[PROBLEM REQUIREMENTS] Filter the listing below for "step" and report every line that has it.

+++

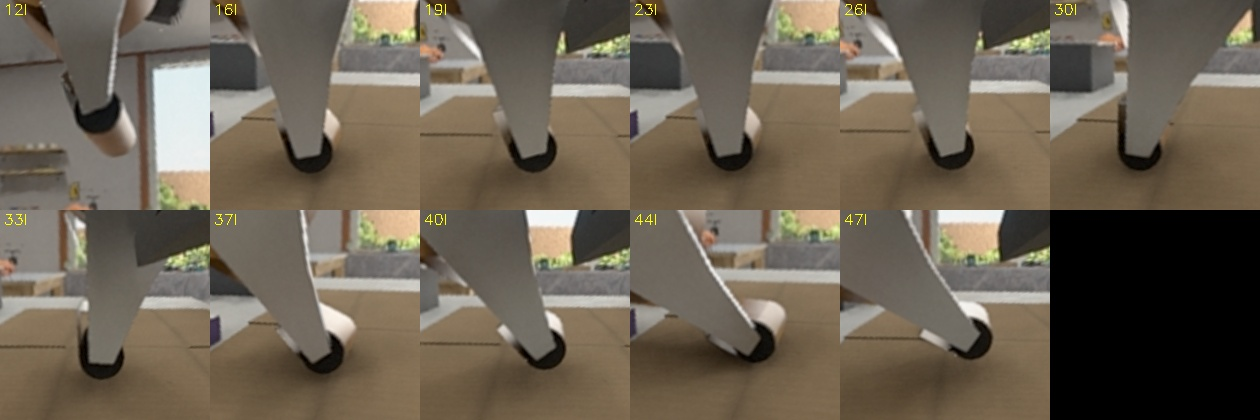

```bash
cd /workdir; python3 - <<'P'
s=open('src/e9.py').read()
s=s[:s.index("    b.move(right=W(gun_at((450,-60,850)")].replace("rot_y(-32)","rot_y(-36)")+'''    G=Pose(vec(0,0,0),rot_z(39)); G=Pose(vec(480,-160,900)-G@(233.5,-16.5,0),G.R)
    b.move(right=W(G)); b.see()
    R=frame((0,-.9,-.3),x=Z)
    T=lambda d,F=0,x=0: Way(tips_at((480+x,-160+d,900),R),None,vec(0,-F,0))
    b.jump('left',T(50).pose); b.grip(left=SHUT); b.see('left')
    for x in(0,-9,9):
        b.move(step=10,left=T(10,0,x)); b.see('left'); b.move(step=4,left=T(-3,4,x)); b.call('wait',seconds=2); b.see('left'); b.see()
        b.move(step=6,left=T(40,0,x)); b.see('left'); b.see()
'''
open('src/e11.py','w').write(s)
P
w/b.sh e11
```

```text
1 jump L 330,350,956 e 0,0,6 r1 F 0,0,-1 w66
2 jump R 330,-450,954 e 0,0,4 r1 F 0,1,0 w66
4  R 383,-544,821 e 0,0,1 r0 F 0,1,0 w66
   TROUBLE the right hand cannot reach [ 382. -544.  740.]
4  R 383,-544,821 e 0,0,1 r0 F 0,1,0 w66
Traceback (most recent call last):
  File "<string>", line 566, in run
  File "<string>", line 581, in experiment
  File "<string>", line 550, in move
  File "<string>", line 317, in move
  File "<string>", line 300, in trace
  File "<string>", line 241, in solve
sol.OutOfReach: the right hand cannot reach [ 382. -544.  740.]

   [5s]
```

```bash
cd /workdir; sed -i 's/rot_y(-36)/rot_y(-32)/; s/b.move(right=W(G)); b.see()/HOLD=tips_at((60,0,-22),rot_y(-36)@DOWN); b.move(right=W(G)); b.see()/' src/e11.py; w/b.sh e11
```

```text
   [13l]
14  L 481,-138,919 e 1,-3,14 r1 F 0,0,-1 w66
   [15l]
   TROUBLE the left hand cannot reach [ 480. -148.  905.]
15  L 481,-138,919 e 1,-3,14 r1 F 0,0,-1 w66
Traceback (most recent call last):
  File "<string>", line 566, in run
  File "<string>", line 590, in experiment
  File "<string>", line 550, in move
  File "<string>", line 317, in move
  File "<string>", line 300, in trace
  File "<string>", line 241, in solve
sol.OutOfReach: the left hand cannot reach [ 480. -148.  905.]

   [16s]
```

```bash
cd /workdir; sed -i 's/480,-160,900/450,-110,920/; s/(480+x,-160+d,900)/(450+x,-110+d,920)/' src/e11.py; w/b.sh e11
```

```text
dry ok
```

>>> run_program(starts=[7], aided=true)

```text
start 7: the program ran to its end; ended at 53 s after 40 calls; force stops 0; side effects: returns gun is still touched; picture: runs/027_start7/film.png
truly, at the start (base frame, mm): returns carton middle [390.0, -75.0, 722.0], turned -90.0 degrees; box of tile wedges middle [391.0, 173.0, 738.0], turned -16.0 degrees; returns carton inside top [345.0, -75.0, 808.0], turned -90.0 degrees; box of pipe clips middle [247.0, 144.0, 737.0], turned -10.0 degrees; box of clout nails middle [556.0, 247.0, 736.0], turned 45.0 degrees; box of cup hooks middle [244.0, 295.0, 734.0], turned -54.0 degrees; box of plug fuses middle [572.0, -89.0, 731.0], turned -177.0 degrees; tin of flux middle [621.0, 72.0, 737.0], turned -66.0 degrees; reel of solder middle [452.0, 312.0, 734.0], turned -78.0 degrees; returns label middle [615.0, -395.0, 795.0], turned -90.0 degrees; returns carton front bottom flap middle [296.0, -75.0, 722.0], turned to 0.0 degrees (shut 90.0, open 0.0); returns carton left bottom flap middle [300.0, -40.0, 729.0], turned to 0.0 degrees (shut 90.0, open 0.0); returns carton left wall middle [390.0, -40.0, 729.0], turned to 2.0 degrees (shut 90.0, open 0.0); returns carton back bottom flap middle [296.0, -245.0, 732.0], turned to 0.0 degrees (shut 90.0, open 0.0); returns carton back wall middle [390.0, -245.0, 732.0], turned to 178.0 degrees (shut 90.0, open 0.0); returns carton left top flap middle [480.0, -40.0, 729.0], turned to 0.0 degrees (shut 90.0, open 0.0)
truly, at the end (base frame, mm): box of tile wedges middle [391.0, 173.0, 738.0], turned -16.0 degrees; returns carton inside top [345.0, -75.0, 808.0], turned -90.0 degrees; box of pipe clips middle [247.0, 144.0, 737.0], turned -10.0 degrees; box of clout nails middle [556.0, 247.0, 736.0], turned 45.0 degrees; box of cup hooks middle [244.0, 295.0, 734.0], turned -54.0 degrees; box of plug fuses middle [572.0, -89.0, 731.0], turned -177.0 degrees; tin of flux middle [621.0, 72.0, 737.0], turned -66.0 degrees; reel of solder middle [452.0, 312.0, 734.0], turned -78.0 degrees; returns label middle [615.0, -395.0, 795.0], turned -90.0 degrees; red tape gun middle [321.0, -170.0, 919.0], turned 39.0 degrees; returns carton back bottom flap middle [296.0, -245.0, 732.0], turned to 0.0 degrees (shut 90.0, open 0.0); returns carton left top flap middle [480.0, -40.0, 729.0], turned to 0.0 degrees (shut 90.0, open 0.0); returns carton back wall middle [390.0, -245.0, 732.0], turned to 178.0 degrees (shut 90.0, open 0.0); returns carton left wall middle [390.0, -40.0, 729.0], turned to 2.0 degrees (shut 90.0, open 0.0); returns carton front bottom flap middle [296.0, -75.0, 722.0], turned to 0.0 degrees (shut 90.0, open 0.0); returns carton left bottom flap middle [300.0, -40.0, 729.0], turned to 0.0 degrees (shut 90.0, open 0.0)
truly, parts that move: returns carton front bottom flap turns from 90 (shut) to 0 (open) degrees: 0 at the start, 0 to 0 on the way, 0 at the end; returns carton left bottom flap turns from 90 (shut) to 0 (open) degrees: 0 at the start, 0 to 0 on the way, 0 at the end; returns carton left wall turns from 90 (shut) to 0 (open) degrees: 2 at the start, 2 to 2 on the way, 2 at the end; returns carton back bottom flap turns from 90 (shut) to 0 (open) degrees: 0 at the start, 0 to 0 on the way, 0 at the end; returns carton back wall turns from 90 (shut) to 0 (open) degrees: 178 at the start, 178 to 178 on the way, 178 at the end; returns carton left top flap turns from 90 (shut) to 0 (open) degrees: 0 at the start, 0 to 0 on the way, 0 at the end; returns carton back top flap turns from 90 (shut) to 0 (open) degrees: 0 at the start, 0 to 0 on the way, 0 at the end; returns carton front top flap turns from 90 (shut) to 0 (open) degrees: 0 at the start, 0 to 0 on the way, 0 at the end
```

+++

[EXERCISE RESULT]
        b.move(step=10,left=T(10,0,x)); b.see('left'); b.move(step=4,left=T(-3,4,x)); b.call('wait',seconds=2); b.see('left'); b.see()
        b.move(step=6,left=T(40,0,x)); b.see('left'); b.see()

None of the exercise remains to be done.